De Famílias Temporárias a Laços Permanentes

As famílias de acolhimento representam, em muitos casos, a luz ao fundo do túnel na vida de milhares de crianças que aguardam que os tribunais tomem uma decisão relativamente ao seu futuro.

Ao contrário do que sucede na maioria dos países europeus em que a generalidade das crianças em perigo é acolhida por uma família, em Portugal mais de 95% dessas crianças estão em casas de acolhimento. Em contraponto, em Malta, assiste-se ao cenário inverso: 95% das crianças em situação de perigo ficam ao cargo de famílias de acolhimento.

Os dados do mais recente relatório CASA (Caracterização Anual da Situação de Acolhimento das Crianças) revelam que, em 2023, mais de seis mil crianças em Portugal se encontravam carentes do cuidado de uma família. Apesar de a Lei n.º 142/2015 indicar claramente que deve ser dada prioridade ao acolhimento familiar em detrimento do residencial, essa é uma realidade que não se verifica e que está longe de se materializar na prática.

Nos casos em que as crianças não estão ao cuidado da sua família biológica – seja por abandono ou porque a justiça considerou que a sua família não tinha condições para tal -, cabe ao tribunal definir o projecto de vida da criança. Isto é, se fica ao cuidado de outros familiares, se regressa à instituição ou se é adoptada. Enquanto decorre o período legal para a decisão judicial, as crianças têm apenas dois caminhos possíveis: a casa de acolhimento ou a família de acolhimento.

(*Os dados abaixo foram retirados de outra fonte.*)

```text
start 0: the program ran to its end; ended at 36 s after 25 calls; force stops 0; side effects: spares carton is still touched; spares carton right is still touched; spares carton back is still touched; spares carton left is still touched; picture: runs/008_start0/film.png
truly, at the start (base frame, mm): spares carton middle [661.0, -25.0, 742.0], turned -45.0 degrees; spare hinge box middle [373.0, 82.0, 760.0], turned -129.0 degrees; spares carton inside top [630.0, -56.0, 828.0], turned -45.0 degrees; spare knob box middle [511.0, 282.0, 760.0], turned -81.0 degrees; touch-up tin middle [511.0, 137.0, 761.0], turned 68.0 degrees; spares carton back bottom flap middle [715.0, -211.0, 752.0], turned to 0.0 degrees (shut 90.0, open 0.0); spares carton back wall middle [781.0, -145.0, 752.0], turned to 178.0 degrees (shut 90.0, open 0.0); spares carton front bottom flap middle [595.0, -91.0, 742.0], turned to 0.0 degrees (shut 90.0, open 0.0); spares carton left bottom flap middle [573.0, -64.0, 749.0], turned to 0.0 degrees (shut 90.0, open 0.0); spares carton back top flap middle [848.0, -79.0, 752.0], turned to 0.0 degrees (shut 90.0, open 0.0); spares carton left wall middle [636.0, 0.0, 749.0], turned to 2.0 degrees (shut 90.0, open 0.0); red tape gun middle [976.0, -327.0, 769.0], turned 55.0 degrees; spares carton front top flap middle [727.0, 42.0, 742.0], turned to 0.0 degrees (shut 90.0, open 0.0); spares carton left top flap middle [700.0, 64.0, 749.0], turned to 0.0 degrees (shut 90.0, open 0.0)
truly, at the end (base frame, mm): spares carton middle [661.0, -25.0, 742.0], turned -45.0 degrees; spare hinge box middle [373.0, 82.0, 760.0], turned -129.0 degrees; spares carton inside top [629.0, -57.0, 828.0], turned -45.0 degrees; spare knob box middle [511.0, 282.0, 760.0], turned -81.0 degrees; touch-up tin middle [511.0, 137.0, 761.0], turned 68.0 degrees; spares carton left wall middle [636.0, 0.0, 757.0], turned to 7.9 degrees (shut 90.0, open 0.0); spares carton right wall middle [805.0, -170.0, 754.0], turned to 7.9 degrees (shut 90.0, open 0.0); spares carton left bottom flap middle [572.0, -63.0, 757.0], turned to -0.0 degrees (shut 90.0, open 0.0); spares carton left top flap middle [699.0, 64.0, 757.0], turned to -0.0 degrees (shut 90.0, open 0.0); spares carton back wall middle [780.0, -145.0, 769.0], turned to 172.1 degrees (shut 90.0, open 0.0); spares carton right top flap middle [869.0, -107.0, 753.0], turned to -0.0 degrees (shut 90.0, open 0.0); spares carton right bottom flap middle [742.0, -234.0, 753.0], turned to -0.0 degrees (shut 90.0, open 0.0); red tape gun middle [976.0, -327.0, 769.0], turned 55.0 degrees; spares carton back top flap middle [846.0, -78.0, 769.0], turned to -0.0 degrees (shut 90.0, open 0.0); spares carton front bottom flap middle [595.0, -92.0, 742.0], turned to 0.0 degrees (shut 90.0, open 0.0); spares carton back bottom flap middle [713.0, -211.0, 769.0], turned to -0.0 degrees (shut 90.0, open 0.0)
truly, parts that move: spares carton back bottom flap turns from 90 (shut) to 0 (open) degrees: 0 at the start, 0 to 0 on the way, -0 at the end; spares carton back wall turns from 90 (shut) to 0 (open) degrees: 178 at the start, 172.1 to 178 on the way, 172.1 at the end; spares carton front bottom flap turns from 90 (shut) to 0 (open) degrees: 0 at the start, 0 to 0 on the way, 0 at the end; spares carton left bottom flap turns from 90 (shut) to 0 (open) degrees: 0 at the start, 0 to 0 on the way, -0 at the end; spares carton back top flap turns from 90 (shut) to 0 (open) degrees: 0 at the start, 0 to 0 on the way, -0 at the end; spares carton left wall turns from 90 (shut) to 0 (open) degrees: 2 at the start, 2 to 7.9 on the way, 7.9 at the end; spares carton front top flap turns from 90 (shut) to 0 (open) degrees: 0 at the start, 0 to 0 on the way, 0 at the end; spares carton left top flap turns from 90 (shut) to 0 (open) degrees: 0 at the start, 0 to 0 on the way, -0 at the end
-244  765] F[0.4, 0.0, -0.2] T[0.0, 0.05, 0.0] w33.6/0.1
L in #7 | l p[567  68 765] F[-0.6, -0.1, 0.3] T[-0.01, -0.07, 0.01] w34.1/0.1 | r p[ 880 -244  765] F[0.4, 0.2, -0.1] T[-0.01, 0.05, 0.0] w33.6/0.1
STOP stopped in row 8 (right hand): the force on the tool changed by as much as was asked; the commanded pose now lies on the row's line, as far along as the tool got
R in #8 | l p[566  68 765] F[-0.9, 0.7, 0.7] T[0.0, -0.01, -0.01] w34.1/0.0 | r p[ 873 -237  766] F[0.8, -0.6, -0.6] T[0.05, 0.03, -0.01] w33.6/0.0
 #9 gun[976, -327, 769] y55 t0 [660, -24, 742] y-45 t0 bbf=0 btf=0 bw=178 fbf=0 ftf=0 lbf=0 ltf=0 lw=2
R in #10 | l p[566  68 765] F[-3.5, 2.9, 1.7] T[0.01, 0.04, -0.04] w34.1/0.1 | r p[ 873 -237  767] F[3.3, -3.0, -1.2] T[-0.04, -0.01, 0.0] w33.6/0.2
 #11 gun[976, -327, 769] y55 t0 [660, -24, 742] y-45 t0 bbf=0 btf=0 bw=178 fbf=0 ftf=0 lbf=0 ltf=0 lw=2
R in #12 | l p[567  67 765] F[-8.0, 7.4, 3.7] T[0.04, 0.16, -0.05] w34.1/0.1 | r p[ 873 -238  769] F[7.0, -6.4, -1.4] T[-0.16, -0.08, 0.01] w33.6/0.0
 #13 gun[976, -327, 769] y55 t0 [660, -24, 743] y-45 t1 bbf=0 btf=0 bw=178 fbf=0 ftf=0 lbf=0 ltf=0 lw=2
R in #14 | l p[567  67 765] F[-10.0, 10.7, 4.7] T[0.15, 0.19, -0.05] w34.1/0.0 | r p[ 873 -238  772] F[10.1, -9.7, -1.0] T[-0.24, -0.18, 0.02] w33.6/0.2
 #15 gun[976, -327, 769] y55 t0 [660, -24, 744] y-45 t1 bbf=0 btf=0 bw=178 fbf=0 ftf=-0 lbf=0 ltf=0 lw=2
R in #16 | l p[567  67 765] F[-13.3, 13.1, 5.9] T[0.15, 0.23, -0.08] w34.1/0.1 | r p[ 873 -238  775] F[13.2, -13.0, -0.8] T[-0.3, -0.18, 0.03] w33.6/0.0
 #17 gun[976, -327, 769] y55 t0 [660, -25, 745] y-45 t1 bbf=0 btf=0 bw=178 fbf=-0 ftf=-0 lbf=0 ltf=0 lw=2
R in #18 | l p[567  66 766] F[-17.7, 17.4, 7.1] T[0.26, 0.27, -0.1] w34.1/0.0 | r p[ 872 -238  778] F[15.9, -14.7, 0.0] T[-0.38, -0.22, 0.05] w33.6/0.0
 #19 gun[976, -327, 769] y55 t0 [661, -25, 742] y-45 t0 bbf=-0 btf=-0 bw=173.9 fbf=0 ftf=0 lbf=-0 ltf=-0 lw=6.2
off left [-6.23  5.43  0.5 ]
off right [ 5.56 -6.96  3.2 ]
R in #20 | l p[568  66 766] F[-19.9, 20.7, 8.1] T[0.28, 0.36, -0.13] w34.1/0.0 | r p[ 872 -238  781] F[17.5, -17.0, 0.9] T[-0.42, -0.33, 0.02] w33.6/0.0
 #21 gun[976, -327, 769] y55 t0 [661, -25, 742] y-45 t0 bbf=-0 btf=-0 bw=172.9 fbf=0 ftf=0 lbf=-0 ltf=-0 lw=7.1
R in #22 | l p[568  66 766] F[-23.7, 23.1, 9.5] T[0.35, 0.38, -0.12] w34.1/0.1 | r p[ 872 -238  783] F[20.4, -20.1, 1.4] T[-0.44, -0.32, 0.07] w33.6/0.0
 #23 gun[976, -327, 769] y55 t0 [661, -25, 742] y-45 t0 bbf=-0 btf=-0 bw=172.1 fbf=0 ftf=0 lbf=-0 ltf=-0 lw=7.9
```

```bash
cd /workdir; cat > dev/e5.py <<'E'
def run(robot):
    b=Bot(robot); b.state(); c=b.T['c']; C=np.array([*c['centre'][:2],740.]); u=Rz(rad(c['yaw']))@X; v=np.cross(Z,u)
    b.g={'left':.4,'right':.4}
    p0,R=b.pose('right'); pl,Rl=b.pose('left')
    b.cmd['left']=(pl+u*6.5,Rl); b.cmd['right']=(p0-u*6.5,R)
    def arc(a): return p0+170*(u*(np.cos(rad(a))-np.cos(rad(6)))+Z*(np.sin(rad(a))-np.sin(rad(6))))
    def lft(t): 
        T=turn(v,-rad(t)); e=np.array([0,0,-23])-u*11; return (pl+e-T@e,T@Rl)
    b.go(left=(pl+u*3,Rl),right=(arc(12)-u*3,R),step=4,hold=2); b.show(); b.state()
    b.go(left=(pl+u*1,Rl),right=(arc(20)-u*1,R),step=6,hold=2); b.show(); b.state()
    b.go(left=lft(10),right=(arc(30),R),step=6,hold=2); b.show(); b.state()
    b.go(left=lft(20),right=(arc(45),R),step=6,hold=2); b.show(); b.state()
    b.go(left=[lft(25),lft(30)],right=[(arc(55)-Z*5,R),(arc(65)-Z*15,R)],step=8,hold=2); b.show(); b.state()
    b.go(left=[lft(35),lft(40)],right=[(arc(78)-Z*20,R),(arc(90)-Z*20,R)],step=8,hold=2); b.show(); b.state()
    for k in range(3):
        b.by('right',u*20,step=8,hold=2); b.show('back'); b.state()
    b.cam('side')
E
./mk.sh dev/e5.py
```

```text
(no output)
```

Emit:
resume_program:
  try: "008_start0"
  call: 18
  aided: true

As famílias de acolhimento representam, em muitos casos, a luz ao fundo do túnel na vida de milhares de crianças que aguardam que os tribunais tomem uma decisão relativamente ao seu futuro. São as famílias de acolhimento que, durante esse período, contribuem para o desenvolvimento e para o crescimento sustentado das crianças em situação de maior vulnerabilidade, permitindo-lhes que se desenvolvam no seio de um ambiente familiar depois de terem passado por situações delicadas e tendencialmente infelizes.

Contudo, o período de tempo que as crianças ficarão ao cargo das famílias de acolhimento é desprovido de qualquer previsibilidade, ficando sujeito ao tempo que o seu auto demorar a ser processado judicialmente – que, sem grande surpresa, é não raras vezes extenso. Isto significa que uma criança pode estar semanas, meses ou até mesmo anos ao cuidado de uma família de acolhimento o que, em idades tão precoces, pode mesmo corresponder a praticamente toda a sua vida. Se por um lado as famílias de acolhimento são treinadas a priori para saberem lidar com a imprevisibilidade inerente a este processo, por outro lado, as crianças, muitas vezes com traumas ainda presentes, não estão preparadas – nem tampouco treinadas -, para gerir as suas emoções ou lidar com estas situações.

Actualmente, uma criança que esteja inserida numa família de acolhimento tem uma e uma só certeza: que à luz da lei em vigor não poderá ser adoptada pela família que a acolheu e com a qual já estabeleceu laços familiares.

Entendo que a política de família deve ser centrada, acima de tudo, em torno do superior interesse criança. A limitação legal que impede as famílias de acolhimento de adoptar a criança já acolhida representa uma situação de profunda injustiça que contribui para introduzir mais ruído e incerteza na vida de uma criança quando esta já se encontra numa fase mais estável da sua vida. Urge reverter esta injustiça e permitir que as famílias de acolhimento possam ser, caso assim desejem, a família para a vida.